A Drenagem de um Casamento
Capítulo 3
O primeiro dia da minha nova vida começou às dez da manhã. Acordei com o sol no rosto, não com o som estridente do despertador.
Fiz um café sem pressa, sentei na varanda e observei o movimento da rua. Sem e-mails para responder, sem reuniões para preparar. A sensação era estranhamente boa. Libertadora.
Juliana passou por mim como um furacão, já vestida para o trabalho. Ela ainda achava que era uma piada, uma fase, um surto temporário.
"Você não vai mesmo trabalhar?" , ela perguntou, com a chave do carro na mão, a testa franzida em desaprovação.
"Não. Estou de férias permanentes."
Ela bufou e saiu, batendo a porta.
Nos dias seguintes, minha rotina era simples. Levar e buscar Sofia na escola, cozinhar o que tínhamos vontade, e passar horas na frente da TV, vencendo exércitos virtuais.
Juliana me observava. Ela chegava em casa e me encontrava no sofá. No começo, ela tentava conversar. Depois, passou a me ignorar, o rosto fechado numa máscara de desprezo. Ela ainda não conseguia acreditar que sua fonte de renda tinha secado.
A realidade bateu à sua porta uma semana depois, na forma de faturas.
Ela entrou na sala de estar, onde eu estava no meio de uma missão crucial no videogame. Ela parou na minha frente, bloqueando a visão da tela. Nas mãos, um monte de envelopes.

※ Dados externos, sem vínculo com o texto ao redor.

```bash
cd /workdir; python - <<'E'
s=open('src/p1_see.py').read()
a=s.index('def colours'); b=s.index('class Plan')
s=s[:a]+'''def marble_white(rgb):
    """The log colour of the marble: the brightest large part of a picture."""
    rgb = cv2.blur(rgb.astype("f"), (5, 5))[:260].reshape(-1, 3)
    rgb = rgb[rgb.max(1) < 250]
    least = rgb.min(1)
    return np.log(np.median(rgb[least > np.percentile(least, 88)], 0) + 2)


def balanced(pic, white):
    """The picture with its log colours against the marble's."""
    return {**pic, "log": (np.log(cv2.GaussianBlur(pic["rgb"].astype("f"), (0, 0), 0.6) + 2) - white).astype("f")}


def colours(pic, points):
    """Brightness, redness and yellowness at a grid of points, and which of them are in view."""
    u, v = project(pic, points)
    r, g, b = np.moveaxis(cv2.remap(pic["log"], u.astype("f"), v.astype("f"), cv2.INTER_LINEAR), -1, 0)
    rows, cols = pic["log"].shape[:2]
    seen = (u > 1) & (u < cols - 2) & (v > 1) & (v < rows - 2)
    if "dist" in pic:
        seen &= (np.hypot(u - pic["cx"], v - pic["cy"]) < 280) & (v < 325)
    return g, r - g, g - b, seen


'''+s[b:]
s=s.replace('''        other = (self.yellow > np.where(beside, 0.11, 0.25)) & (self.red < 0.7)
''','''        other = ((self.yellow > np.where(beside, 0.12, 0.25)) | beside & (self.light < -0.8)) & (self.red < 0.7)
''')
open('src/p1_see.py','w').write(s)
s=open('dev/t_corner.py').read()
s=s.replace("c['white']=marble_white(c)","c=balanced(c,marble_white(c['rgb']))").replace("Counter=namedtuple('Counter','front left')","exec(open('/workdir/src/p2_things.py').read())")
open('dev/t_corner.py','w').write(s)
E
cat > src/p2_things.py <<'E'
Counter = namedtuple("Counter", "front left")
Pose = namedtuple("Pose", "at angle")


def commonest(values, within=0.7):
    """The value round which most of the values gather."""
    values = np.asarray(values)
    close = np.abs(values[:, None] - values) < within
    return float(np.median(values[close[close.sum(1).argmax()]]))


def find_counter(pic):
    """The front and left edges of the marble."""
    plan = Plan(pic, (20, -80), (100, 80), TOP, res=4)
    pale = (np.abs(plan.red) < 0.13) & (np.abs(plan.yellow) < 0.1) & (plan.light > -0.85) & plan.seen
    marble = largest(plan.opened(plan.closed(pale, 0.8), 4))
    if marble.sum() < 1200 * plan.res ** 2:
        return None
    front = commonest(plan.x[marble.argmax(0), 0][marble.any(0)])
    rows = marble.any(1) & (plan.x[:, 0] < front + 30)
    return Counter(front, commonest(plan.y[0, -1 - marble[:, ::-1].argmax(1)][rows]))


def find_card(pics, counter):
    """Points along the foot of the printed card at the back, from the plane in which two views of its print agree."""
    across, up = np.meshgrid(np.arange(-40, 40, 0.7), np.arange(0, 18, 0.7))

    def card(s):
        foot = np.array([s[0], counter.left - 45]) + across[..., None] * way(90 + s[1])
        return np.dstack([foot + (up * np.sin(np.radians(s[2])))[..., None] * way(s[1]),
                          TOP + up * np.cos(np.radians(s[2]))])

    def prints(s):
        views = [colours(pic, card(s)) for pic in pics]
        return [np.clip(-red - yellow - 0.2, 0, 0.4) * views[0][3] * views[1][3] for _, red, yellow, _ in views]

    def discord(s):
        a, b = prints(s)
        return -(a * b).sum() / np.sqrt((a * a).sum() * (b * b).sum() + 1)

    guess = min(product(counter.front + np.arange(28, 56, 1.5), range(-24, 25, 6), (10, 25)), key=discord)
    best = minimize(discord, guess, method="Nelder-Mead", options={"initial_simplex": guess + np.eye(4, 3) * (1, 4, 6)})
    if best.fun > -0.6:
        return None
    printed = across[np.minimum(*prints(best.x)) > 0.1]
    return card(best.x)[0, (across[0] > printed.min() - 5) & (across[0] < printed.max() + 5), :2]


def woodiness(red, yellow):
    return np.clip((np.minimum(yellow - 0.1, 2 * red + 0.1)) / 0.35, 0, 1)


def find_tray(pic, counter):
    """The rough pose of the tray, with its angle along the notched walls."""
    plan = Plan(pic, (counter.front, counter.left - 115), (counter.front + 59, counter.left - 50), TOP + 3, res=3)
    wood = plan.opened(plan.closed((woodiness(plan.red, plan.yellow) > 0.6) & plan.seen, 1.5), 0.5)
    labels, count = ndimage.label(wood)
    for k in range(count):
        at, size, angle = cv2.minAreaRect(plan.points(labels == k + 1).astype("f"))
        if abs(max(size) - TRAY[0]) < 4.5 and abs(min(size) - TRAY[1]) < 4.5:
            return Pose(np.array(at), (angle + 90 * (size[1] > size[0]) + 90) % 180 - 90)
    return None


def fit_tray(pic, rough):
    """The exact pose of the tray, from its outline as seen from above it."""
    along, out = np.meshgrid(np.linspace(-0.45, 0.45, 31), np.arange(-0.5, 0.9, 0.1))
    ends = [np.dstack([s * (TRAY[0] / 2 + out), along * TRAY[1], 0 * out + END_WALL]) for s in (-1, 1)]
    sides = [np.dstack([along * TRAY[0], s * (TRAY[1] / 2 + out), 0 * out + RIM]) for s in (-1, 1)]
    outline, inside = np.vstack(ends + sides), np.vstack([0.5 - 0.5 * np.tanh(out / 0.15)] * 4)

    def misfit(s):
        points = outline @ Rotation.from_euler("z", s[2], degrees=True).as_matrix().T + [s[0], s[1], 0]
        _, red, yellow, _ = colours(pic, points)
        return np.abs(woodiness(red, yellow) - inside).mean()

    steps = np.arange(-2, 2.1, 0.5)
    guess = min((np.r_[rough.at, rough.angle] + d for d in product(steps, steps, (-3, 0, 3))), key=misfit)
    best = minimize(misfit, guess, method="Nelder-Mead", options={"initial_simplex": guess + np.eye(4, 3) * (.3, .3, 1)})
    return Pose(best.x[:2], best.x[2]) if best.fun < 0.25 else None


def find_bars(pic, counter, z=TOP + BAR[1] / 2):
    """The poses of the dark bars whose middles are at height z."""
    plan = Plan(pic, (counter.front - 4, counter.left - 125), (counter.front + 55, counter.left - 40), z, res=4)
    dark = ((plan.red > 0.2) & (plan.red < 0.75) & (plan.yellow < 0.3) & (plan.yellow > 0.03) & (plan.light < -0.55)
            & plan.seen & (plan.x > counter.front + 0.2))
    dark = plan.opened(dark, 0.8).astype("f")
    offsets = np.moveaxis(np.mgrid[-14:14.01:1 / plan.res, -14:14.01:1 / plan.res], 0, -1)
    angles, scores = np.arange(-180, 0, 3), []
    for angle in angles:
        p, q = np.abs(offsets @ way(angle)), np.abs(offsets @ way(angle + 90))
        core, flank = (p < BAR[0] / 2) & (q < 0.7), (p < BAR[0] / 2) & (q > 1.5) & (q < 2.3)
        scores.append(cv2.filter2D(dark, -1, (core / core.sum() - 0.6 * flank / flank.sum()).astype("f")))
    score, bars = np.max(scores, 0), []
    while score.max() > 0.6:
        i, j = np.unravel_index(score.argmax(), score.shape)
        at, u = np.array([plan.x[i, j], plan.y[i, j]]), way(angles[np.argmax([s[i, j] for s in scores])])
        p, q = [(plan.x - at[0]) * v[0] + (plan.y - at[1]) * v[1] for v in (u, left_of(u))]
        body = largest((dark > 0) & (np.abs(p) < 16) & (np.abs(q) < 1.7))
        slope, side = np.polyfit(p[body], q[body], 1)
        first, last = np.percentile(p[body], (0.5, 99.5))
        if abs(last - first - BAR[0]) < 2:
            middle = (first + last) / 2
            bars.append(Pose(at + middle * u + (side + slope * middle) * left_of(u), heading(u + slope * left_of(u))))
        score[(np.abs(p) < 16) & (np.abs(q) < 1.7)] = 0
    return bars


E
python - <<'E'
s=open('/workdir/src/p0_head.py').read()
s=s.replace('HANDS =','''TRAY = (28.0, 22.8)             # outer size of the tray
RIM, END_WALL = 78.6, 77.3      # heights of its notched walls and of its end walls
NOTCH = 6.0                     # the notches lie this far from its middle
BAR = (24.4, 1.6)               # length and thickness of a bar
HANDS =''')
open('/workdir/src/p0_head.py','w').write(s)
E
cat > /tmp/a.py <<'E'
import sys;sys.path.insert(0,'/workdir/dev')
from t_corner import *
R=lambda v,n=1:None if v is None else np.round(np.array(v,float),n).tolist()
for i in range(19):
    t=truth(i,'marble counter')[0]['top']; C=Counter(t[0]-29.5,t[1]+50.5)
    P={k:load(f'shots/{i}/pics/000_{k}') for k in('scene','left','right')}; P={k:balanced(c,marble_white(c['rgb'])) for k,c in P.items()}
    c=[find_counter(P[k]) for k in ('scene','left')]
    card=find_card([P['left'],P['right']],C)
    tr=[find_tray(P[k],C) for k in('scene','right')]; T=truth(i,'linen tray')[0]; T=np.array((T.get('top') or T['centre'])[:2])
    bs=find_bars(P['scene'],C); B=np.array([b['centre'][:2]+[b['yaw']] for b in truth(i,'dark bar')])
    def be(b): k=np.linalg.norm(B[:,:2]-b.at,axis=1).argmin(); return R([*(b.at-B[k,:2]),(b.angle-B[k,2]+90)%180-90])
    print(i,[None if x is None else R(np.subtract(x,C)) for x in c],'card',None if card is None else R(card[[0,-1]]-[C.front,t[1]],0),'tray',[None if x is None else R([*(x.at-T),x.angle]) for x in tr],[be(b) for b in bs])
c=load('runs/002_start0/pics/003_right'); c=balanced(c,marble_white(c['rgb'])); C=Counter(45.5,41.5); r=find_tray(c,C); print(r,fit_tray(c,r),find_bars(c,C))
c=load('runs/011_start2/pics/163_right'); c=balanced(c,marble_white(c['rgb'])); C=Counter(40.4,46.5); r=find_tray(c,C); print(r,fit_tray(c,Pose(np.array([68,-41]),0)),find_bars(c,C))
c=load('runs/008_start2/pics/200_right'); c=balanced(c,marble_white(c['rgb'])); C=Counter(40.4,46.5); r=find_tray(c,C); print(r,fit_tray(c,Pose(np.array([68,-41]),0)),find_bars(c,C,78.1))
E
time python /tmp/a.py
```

"Bruno, nós precisamos conversar."
Eu pausei o jogo. "Diga."
"As contas chegaram." Sua voz era tensa. "A fatura do cartão de crédito. A mensalidade da escola da Sofia. O condomínio. A prestação do carro. A conta de luz. Como vamos pagar tudo isso?"
Era a deixa que eu esperava.
Eu a encarei, minha expressão calma contrastando com seu pânico crescente.
"Não sei. Talvez você devesse perguntar ao seu irmão."
Ela piscou, confusa. "O que o Pedro tem a ver com isso?"
"Bem, os vinte mil reais que você transferiu para ele na semana passada pagariam tudo isso. E ainda sobraria um bom troco."
O rosto de Juliana ficou pálido, depois vermelho de raiva.
"Como você...? Você estava me espionando?"
"Não preciso espionar, Juliana. É a nossa conta. Eu recebo as notificações. Ou você achou que eu nunca ia descobrir?"
Ela ficou sem palavras por um momento. A culpa e a raiva duelavam em seus olhos. A raiva venceu.
"Era uma emergência! O Pedro precisava do dinheiro para a oficina dele!"
"Outra emergência? Que curioso, as emergências do seu irmão sempre acontecem perto do dia do nosso pagamento."
"Você não entende! Ele é meu irmão! Minha família!"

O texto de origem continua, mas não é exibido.